Derek Eller Gallery is pleased to present Window Shopping, a solo exhibition of new mixed-media paintings by Melissa Brown. Utilizing a combination of screen-printed photographs hybridized with passages painted in impasto or airbrush, Brown mines the rich topography of New York City store windows. With historical precedents like Rauschenberg, Johns, and Warhol who famously engaged with Bonwit Teller’s windows, Brown explores the quirky displays and otherworldly reflections contained within these sites of commerce and longing. She explains:
I’m more of a daydreamer than a shopper, but to make these paintings I walked around the city, window shopping.
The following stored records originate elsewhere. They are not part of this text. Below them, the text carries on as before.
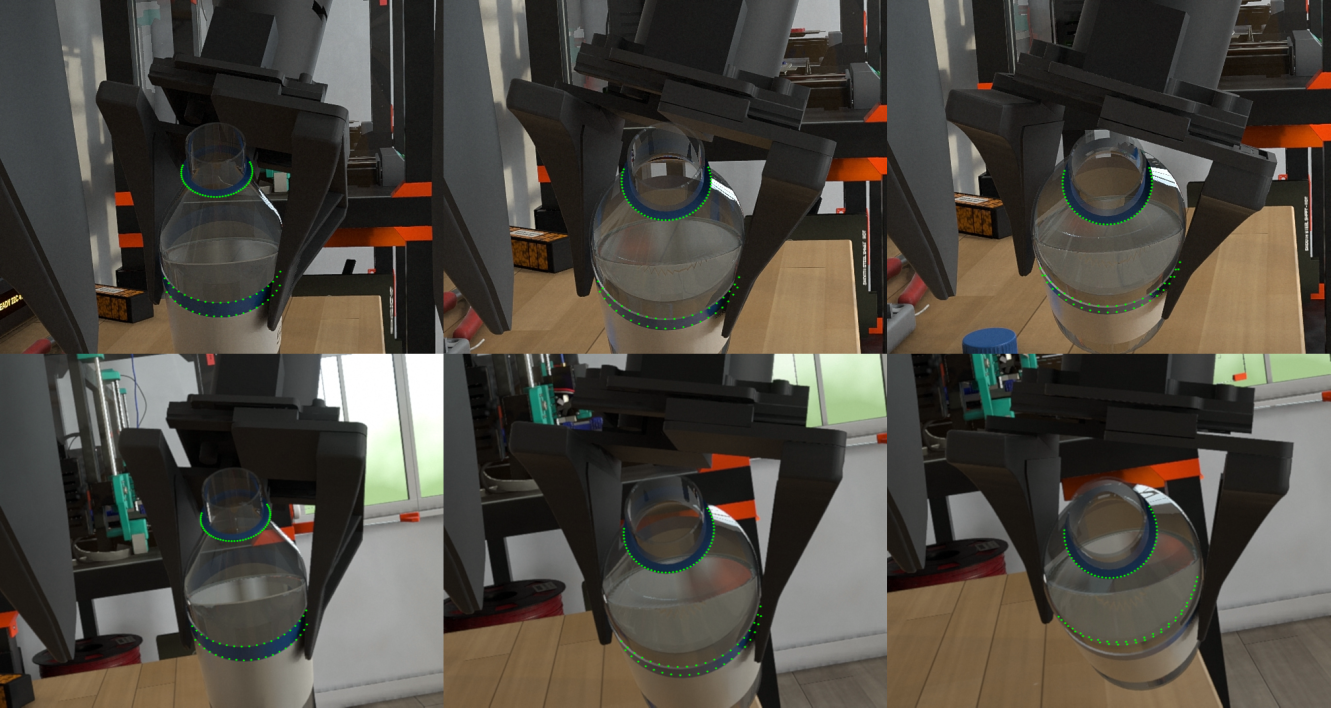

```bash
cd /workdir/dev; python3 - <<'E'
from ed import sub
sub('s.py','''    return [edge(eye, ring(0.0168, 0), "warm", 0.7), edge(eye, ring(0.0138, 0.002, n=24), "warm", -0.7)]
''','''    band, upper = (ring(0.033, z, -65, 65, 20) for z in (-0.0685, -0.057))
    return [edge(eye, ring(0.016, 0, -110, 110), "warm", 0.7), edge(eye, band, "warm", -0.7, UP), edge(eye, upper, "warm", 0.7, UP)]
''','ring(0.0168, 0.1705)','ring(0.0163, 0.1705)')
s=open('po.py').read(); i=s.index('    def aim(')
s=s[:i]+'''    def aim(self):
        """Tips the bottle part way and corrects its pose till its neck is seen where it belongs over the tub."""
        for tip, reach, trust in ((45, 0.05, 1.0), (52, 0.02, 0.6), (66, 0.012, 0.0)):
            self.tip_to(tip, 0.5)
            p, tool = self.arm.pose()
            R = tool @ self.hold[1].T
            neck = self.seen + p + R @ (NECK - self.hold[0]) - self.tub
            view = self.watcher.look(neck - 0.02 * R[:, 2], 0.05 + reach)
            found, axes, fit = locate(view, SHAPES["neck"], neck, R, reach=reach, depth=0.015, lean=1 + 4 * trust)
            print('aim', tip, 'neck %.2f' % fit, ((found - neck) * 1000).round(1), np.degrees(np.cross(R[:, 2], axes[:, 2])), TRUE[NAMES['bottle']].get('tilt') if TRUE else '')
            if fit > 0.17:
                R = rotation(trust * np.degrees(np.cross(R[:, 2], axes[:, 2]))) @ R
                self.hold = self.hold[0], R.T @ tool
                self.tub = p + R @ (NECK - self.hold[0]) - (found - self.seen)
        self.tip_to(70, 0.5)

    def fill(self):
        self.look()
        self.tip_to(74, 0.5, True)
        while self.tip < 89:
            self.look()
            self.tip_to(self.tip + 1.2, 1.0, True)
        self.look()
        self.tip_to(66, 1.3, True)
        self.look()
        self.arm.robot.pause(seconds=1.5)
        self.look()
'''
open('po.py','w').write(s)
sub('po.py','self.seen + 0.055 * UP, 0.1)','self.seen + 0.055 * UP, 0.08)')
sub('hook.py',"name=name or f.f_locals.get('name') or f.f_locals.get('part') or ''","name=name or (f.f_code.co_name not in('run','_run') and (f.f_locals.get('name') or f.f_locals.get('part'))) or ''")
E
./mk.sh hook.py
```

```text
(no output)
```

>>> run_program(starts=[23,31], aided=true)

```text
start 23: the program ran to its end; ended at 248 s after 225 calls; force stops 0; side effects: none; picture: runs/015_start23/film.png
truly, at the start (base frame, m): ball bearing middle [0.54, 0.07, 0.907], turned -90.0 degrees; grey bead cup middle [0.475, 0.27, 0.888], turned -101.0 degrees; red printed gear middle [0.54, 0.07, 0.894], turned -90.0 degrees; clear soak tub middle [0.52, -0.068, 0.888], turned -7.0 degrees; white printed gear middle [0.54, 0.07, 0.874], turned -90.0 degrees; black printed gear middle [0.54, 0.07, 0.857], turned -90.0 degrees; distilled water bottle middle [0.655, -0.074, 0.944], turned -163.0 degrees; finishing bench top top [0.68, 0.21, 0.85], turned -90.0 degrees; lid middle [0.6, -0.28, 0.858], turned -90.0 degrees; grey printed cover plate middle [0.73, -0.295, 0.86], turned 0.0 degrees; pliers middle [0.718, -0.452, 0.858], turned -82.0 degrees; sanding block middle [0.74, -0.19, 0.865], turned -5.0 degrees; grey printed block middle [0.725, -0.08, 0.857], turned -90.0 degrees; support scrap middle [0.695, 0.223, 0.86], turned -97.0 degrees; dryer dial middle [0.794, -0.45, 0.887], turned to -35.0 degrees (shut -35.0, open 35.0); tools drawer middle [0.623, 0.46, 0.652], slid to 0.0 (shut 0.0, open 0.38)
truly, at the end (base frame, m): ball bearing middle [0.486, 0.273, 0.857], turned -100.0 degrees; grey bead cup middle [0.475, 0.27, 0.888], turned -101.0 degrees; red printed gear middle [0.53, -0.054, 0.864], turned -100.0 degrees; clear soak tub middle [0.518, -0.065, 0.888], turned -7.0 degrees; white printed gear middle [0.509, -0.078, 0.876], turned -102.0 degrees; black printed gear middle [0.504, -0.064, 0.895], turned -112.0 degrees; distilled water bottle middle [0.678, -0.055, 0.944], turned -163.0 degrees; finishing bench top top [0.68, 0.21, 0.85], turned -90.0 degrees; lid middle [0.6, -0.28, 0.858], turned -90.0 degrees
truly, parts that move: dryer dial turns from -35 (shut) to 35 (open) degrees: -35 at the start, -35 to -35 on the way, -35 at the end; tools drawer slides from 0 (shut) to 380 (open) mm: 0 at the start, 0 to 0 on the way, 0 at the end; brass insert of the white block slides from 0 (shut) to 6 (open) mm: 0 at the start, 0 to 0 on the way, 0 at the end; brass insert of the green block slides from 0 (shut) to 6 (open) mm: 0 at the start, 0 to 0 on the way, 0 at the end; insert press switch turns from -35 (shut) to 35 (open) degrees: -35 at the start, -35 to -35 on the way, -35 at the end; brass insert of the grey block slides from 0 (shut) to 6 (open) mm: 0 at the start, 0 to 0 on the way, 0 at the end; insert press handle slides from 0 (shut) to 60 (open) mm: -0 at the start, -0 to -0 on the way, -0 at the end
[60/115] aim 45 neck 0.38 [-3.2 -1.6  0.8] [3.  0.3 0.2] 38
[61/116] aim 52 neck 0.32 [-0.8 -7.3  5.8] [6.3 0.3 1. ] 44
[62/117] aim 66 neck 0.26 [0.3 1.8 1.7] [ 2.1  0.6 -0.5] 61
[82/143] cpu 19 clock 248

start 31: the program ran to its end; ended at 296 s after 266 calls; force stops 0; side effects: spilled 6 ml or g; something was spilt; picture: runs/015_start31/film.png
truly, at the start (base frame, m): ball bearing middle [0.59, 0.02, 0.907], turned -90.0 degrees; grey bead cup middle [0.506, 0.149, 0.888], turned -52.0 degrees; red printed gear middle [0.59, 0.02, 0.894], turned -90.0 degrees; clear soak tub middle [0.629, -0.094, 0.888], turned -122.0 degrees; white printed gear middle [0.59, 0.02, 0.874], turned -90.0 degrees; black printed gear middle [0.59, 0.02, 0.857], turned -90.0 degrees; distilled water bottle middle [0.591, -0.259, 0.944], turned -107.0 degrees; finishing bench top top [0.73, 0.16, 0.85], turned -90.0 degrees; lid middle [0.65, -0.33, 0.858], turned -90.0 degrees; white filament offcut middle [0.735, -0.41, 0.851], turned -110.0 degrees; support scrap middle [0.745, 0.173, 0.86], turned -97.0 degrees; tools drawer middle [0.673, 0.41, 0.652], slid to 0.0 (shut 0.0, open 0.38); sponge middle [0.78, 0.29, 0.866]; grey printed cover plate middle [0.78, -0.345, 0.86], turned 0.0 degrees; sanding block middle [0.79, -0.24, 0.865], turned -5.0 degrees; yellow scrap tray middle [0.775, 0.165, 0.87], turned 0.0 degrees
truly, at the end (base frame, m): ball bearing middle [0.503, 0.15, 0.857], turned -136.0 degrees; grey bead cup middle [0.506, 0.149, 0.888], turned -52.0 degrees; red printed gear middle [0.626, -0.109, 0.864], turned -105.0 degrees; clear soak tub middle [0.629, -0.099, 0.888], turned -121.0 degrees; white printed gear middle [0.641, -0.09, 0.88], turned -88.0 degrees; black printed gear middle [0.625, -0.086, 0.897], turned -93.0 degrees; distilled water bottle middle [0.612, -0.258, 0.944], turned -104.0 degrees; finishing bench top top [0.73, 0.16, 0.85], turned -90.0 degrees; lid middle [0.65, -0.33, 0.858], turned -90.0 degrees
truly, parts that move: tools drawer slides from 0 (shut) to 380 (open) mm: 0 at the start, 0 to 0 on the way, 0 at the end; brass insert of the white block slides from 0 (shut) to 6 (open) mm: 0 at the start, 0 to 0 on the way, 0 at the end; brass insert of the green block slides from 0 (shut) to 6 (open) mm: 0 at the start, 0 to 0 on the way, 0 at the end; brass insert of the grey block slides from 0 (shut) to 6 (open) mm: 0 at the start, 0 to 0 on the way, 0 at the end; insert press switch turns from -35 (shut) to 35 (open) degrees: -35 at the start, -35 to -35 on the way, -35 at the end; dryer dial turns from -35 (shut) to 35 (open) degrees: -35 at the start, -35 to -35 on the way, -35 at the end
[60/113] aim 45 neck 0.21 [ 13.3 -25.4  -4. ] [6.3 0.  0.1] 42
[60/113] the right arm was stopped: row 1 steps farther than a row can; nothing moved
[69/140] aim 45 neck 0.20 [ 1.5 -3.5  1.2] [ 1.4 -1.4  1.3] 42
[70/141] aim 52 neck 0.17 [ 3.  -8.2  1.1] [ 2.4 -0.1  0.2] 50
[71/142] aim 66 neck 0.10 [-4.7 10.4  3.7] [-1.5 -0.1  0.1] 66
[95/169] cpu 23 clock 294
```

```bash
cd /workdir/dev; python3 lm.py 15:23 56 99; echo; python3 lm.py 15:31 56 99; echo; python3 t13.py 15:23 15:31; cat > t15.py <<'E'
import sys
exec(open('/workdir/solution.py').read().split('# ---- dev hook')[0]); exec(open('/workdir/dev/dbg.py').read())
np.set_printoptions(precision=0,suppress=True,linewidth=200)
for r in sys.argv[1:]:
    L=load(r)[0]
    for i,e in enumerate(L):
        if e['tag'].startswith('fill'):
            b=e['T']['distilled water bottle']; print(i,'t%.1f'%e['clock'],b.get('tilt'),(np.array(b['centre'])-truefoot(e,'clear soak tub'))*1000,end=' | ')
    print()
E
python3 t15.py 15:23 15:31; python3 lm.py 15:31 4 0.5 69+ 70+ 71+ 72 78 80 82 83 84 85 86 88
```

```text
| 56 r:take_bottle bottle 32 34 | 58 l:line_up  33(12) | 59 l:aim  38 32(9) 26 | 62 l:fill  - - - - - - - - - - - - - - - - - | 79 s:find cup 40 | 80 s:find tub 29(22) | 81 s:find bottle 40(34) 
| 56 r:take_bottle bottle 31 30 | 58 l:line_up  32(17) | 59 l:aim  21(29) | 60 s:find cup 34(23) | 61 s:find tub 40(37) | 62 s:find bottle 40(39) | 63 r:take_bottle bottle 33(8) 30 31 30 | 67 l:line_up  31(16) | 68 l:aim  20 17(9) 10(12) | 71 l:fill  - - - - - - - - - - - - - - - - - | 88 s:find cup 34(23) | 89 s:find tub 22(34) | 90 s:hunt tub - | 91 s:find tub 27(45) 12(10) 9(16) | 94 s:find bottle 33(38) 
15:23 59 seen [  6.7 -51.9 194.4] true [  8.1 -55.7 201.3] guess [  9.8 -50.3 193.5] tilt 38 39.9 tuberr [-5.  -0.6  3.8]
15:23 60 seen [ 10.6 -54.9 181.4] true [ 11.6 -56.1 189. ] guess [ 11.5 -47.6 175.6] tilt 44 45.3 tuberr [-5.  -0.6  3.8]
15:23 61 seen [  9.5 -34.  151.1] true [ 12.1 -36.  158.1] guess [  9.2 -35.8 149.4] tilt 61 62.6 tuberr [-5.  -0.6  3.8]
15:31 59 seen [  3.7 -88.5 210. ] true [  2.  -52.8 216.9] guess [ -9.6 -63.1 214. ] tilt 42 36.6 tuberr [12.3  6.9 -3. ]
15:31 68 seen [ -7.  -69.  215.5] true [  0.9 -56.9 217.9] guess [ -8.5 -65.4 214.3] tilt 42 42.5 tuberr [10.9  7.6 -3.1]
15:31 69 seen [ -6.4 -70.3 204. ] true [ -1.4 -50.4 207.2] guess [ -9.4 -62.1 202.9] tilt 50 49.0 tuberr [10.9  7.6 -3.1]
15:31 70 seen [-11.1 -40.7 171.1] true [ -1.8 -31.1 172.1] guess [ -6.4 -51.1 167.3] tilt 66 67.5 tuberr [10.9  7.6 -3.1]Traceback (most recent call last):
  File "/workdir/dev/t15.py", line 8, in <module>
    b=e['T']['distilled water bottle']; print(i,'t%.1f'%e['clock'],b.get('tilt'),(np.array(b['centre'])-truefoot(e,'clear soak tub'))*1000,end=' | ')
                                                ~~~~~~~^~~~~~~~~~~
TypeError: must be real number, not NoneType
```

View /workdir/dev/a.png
When I was stopped in my tracks by an archetypal merchandise fantasy, like two muses wrapped in flowing, sequined, organza huddled below the caption ‘It's a material world’ in the fabric district on 39th street, I dropped a pin. I returned later to paint a study from life. While standing at an easel and painting each pinned mini-theater of commerce, I was mostly ignored by passers-by, but I did chat with shop owners, hearing tales of inter-generational family management and rent-raises that delivered a terminal blow. The West Village street maze is home to several immortal New York City shop-icons. On West 4th street, for example, The Music Inn and Pink Pussy Cat stand next to each other as side-by-side playhouses of human seduction: music and sex. One is crowded with bespoke wooden instruments piled on top of clowns, books, statues, beads, sun-faded ads, the other inhabited by a cast of un-canny valley-metallic mannequins sexily sporting lingerie. Together they stand as two 21st century, bawdy updates of 19th century Parisian arcade displays.
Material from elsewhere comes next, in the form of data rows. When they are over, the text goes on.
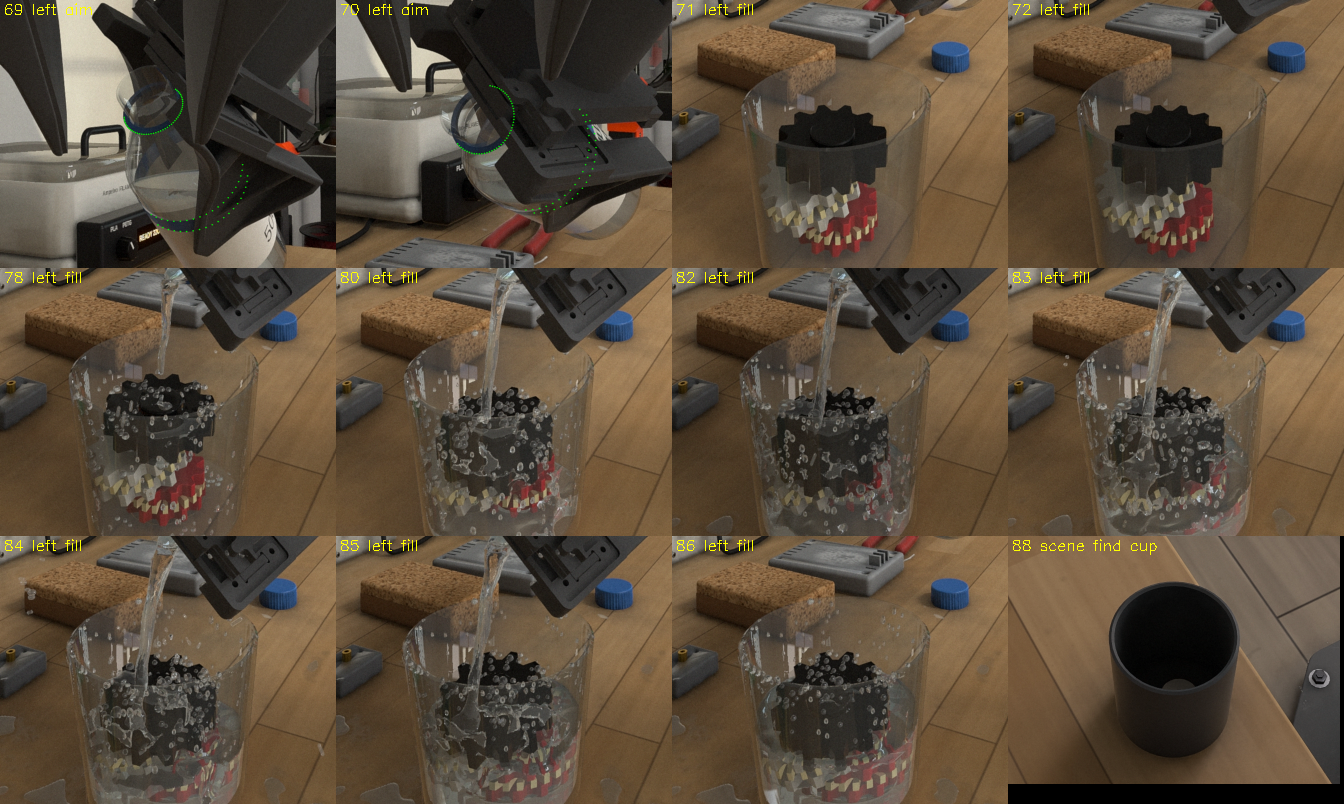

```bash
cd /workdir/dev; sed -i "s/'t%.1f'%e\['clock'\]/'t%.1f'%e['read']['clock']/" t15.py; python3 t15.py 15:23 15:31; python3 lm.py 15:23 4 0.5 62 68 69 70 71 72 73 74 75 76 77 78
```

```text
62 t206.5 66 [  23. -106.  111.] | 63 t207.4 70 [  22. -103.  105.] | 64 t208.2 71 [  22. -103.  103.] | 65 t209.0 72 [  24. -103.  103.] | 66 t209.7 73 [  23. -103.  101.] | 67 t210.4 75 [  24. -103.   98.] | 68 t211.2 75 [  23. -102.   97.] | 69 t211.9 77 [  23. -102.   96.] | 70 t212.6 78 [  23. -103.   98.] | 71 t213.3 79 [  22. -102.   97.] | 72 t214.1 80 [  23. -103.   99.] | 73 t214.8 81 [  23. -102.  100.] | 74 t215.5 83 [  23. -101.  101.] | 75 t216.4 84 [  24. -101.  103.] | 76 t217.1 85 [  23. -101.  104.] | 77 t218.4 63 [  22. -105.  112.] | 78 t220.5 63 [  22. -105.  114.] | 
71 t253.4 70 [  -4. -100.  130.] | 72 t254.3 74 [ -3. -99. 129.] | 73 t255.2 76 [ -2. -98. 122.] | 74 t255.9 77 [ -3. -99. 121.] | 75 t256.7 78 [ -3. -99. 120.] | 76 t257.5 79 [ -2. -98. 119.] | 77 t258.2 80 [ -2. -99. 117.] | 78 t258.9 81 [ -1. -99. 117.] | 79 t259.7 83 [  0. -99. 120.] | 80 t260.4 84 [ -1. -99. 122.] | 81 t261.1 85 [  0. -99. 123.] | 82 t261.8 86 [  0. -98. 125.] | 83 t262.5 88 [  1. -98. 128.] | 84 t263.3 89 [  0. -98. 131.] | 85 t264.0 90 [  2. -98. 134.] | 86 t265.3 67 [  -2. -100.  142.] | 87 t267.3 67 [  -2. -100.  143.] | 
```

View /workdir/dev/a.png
Window shopping in New York City is like passing crystal balls on a conveyor belt. A pane of glass that reflects the engulfing city is also a portal to a vision of ownership. Artful, shiny retail arrangements suggest how your life might improve if you owned a particular post-apocalyptic loungewear set. A window-dresser’s vision is transmitted to pedestrian imagination via alluring still-lives inside dioramas. This fleeting form of visual marketing rooted in synchronous encounters is already a thing of the past. Desire for purchase is now ignited through ads that track behavior un-avoidably inserted before your eyes. Retail is no longer a chance meeting. In this exhibition, I’m depicting that auspicious moment of persuasion when the art of display strikes a core human desire that can only be satisfied by the material world.
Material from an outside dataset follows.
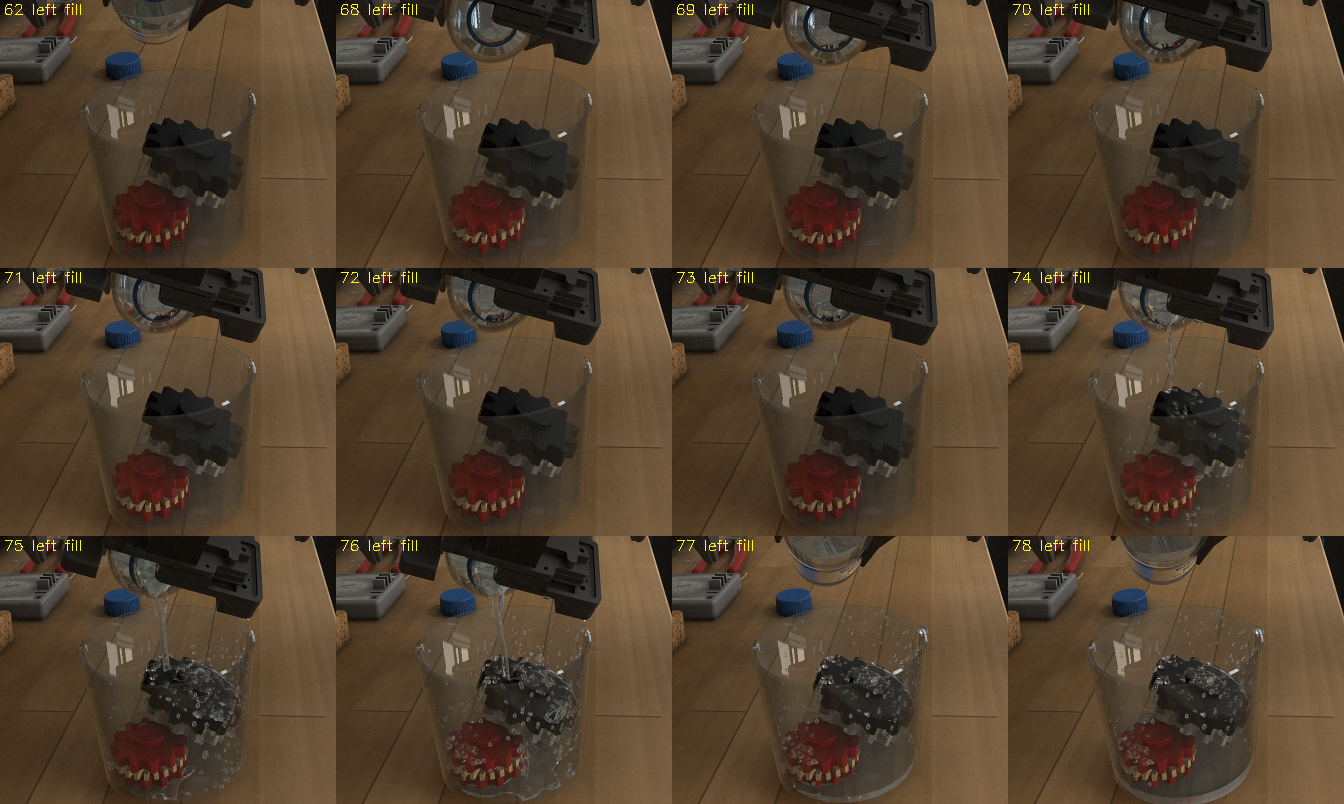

Melissa Brown (b.1974) lives and works in Brooklyn, New York. Recent solo and two person exhibitions include Flower Games, at Cellar Contemporary in Trento, Italy; Two Pair and Windows and Bars at Derek Eller Gallery in New York City; West Coast Paintings at Anat Ebgi in Los Angeles; Thrift Store Find at Andrew Rafacz Gallery in Chicago; Fountain, Melissa Brown and Jamie Bull at Dodd Gallery at the University of Georgia; and Going AWOL at the Biggins Gallery, Auburn University. For over ten years she has organized poker tournaments where the wager is art at galleries, art fairs, and most recently, a tournament and exhibition titled Rules of the Game at the Center for Book Arts in New York City. She has participated in group exhibitions at The Pit, Los Angeles, CA; Canada, New York, NY; Magenta Plains, New York, NY; Everyday Mooonday, Seoul, Korea; Parker Gallery, Los Angeles, CA; Venus Over Manhattan, New York, NY; Mass MOCA; Gavin Brown’s Enterprise, New York, NY; Klaus Von Nichtssagend, New York, NY; Musée International Des Arts Modestes, France; and Deitch Projects, Los Angeles, CA. In 2024-25, she was awarded a Sharpe-Walentas Studio Program residency and residencies at Yaddo and Headlands in 2026. In 2012, she was awarded the Joan Mitchell Painter’s Grant and a residency at the Joan Mitchell Center in 2019. Her work is in the permanent collections of the Whitney Museum of American Art, the Brooklyn Museum, the New York Department of Education and the Fidelity Corporate Collection. She is a professor in Studio Art at Lehman College, CUNY. This will be her fifth solo exhibition with the Gallery.